建前社会の日本ならではなのだろうか――根本的な活動についての論議を赤裸々に行うことをしない。それぞれのボランティアの活動内容について干渉しているひとを見たことが無い。

 

もしカメルーンに国際協力機構があったとしたら、彼らはどのように「活動」を定義し、「ボランティア」を評価するのだろうか。会議好きの先生たちだったら、永遠に言い合いをして全く話が前にすすまないのが想像できる。

 

 

無条件に悲しいときがある。家に引きこもって、心を閉ざしておきたいときだってある。理由はいつも、傍から見ればしょうもないことだ。けれどそんなエゴイスティックな私の感情を親切にも汲み取って、話を聴いてくれる友人がいる。というか、そういうタイミングに限って家に来て、言葉なくして理解してくれるからすごい。

 

 

優しすぎて心が熱くなる言葉をかけてくれることもあれば、腹が立つほど説教じみたアドバイスをくれたり、正論を投げられて悔しくてたまらないときもある。彼らからすれば娘のような歳である私にとって彼らは友人であると同時に、先生だった。

 

カメルーンでしんどい時、泣きたいとき、真っ先に会いたいと思える友人がいてよかった。

それだけで、私は幸せなはず。

 

ただ、学び取ることしかできない生徒になり果てたくはないとずっと思ってきた。
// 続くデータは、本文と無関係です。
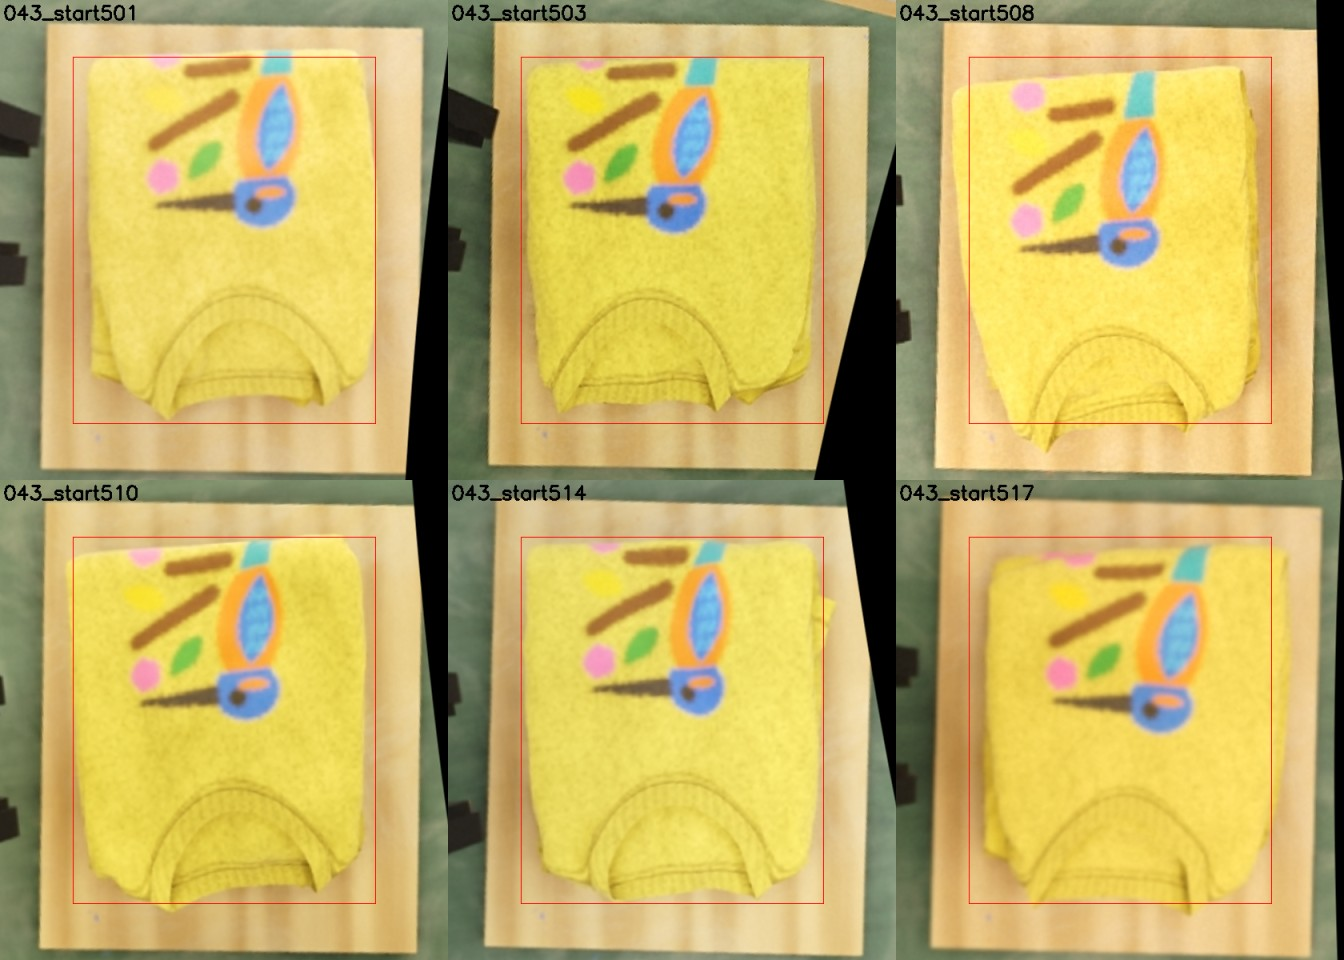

私だって、少しは彼らが笑顔になるような、配属先の学校に一本の花が生けられるような存在でありたい――そう願って活動してきたし、少なからずそうかもしれないと己惚れたこともあった。

 

けれど結局のところ、経験値はほとんど皆無で、知識は取り入れながらも人並みで、語学も伸び悩んでいる今、私が彼らに助けてもらってばかりなのである。いくつか人生で初めてプロジェクトを企画から運営まで行うことができたのも、結局はプロジェクトの経験が豊富な友人がアポイントメントをとってくれたり、アドバイスをくれたお陰であった。

 

現在進行形で学びに徹している私がいわゆる「国際協力」を行うためには、今後もまだまだ険しい道が続いていることだろう。とにかく今は、今に一生懸命になるほかない。日本で学生していたあの頃のようなだらしない自分には戻りたくない。

 

帰国間際の先輩隊員が最終報告で二年間の活動をさわやかな面持ちで語りきり、あいさつ回りをしてお世話になったっ先生たちと熱い抱擁を交わしているのを見て、一年後本当に自分があんな風に帰ることになるなど微塵も想像できないでいた。まるで、太陽と雲が交互に顔を出す常夏の風景のように、この日々が永遠に続くのではという錯覚がぬぐえないのだ。

 

ともかく、無気力だと言って現実から逃げるのはもう終わりにしよ!

この長い三か月のバカンス中に自身を磨きなおして、配属先では堂々と、私はボランティアですと言えるように。

 

サンボマスターの「可能性」聞いて頑張る。

キラキラして帰国してった先輩隊員たちの背中追いかけて頑張る。

 

”ああ、希望とは儚いもの

だから捨てちゃダメなのさ。”

 

さて、二年間のカメルーン生活もハーフタイム!切り替え切り替え。